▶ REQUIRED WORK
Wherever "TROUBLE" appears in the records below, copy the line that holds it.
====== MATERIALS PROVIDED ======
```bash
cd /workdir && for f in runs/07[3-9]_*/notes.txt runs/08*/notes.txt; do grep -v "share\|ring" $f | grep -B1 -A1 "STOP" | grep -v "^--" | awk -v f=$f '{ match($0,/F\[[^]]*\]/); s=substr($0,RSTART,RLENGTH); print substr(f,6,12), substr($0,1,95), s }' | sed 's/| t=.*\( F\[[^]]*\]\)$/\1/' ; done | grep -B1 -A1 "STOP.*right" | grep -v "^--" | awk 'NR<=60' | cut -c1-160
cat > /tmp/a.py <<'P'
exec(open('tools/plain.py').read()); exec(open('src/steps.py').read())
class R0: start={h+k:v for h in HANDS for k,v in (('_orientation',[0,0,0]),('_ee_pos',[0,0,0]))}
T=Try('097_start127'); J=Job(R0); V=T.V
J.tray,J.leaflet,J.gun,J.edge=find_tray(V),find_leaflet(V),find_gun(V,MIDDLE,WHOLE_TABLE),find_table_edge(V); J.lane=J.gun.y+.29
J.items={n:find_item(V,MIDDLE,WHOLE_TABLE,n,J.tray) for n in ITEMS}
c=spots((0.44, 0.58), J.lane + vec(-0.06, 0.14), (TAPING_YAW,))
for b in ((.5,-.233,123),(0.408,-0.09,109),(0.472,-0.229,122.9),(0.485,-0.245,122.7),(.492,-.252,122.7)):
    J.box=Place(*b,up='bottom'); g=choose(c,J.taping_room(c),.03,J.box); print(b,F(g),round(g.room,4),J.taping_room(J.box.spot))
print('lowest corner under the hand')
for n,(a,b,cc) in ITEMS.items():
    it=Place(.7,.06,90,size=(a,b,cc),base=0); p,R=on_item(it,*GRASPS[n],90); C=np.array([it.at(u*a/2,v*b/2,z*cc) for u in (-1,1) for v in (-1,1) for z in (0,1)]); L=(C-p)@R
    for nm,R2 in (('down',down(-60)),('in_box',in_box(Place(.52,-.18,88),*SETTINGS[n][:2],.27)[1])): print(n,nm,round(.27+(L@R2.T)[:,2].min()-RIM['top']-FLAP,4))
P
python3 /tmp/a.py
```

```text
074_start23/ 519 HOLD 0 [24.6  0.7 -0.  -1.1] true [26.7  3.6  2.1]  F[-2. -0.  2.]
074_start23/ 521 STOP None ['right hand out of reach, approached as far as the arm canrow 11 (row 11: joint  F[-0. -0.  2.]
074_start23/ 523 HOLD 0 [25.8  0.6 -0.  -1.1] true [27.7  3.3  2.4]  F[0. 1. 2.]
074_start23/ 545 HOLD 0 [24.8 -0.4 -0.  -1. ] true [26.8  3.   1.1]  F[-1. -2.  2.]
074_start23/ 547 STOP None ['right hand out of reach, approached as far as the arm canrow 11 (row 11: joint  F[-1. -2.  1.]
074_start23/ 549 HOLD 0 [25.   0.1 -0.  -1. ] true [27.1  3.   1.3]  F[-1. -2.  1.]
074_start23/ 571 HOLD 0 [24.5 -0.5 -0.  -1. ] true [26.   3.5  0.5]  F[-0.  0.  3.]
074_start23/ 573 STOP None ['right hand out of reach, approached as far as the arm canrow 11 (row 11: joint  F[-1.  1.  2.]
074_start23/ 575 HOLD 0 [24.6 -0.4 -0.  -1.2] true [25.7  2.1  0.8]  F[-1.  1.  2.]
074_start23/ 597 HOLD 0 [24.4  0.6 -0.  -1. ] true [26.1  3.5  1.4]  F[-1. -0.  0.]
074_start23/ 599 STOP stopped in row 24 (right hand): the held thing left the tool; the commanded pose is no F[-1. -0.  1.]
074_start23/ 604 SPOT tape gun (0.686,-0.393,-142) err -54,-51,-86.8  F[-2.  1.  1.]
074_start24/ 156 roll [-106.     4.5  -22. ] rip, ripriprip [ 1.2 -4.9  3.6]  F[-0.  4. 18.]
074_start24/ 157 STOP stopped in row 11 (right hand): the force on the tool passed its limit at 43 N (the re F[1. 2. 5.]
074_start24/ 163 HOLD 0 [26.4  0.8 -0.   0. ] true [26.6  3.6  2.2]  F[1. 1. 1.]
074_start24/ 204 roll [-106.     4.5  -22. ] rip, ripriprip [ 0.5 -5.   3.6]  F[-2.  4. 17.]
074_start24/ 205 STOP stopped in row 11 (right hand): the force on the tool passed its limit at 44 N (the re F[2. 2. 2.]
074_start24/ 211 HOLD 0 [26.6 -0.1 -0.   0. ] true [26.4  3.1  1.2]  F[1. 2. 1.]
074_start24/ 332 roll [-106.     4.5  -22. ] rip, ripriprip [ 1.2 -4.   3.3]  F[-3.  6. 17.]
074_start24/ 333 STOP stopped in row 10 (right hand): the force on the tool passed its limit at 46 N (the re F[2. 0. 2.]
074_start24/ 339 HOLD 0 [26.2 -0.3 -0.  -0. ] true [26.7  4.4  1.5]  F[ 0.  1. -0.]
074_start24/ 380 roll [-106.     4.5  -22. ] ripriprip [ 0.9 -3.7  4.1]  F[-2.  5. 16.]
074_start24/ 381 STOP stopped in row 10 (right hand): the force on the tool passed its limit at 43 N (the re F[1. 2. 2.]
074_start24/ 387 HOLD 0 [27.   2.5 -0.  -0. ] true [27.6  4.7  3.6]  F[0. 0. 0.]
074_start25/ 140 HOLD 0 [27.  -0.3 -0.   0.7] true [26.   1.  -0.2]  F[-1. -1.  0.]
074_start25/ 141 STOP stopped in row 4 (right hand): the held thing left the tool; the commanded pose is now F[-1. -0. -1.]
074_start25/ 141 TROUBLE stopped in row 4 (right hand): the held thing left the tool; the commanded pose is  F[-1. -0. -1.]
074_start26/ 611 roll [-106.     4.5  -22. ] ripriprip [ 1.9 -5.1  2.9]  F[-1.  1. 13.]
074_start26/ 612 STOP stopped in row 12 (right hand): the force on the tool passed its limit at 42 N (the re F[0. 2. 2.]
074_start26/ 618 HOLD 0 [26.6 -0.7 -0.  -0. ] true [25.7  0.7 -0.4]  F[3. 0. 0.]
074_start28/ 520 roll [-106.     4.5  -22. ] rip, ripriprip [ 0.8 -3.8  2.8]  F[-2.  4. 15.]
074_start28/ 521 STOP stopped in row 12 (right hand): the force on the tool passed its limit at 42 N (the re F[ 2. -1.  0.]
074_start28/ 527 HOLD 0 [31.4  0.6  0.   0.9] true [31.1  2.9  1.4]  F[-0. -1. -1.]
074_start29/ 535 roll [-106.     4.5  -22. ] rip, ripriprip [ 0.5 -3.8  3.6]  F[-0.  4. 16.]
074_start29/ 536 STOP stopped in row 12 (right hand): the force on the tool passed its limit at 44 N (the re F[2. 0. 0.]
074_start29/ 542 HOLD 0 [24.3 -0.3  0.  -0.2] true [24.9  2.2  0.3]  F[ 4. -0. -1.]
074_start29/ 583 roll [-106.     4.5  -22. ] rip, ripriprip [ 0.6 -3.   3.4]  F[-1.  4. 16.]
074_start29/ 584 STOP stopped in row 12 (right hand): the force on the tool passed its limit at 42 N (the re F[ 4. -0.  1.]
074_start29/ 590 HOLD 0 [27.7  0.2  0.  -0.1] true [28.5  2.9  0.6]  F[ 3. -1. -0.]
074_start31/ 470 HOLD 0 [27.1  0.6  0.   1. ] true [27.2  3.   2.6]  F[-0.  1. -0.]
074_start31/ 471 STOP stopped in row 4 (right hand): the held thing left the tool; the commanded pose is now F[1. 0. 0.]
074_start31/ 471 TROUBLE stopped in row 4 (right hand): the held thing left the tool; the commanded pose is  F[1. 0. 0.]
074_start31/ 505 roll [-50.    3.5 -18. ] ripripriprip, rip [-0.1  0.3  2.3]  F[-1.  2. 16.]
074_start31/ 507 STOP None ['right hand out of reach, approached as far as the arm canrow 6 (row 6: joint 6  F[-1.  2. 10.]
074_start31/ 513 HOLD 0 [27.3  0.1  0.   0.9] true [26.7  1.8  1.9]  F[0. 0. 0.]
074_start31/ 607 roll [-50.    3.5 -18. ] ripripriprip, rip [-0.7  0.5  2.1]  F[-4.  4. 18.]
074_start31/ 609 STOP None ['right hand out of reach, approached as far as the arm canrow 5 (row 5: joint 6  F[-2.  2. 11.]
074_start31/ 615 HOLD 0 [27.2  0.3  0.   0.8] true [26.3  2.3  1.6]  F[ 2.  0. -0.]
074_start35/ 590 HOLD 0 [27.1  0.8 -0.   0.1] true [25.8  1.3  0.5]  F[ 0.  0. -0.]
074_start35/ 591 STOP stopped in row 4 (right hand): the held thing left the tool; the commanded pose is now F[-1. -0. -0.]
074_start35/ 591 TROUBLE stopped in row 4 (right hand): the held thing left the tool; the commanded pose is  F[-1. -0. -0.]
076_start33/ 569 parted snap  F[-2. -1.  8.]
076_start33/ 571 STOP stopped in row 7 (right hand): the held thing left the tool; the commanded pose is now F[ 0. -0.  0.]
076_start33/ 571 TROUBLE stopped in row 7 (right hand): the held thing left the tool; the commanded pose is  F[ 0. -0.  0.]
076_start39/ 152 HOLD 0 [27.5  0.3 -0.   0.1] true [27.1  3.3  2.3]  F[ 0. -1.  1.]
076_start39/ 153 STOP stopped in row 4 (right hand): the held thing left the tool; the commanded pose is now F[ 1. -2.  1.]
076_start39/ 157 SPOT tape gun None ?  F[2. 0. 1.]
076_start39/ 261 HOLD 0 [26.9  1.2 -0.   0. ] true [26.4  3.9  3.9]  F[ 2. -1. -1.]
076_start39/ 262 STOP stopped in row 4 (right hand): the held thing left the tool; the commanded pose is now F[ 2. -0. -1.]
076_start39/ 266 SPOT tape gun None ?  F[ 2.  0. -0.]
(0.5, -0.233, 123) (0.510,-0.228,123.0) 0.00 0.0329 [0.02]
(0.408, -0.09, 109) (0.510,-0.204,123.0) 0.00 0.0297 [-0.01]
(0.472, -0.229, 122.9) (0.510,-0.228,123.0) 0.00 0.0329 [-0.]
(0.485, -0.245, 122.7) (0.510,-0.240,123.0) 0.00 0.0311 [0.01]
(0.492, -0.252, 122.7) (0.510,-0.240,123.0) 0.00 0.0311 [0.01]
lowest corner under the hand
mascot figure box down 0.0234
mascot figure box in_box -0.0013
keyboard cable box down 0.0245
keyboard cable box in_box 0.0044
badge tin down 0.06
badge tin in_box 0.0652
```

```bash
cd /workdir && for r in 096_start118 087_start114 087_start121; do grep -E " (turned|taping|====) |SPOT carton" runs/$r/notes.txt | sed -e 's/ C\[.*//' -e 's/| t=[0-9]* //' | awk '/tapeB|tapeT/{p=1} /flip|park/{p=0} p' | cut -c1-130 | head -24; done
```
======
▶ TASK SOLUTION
074_start25/ 141 TROUBLE stopped in row 4 (right hand): the held thing left the tool; the commanded pose is  F[-1. -0. -1.]
074_start31/ 471 TROUBLE stopped in row 4 (right hand): the held thing left the tool; the commanded pose is  F[1. 0. 0.]
074_start35/ 591 TROUBLE stopped in row 4 (right hand): the held thing left the tool; the commanded pose is  F[-1. -0. -0.]
076_start33/ 571 TROUBLE stopped in row 7 (right hand): the held thing left the tool; the commanded pose is  F[ 0. -0.  0.]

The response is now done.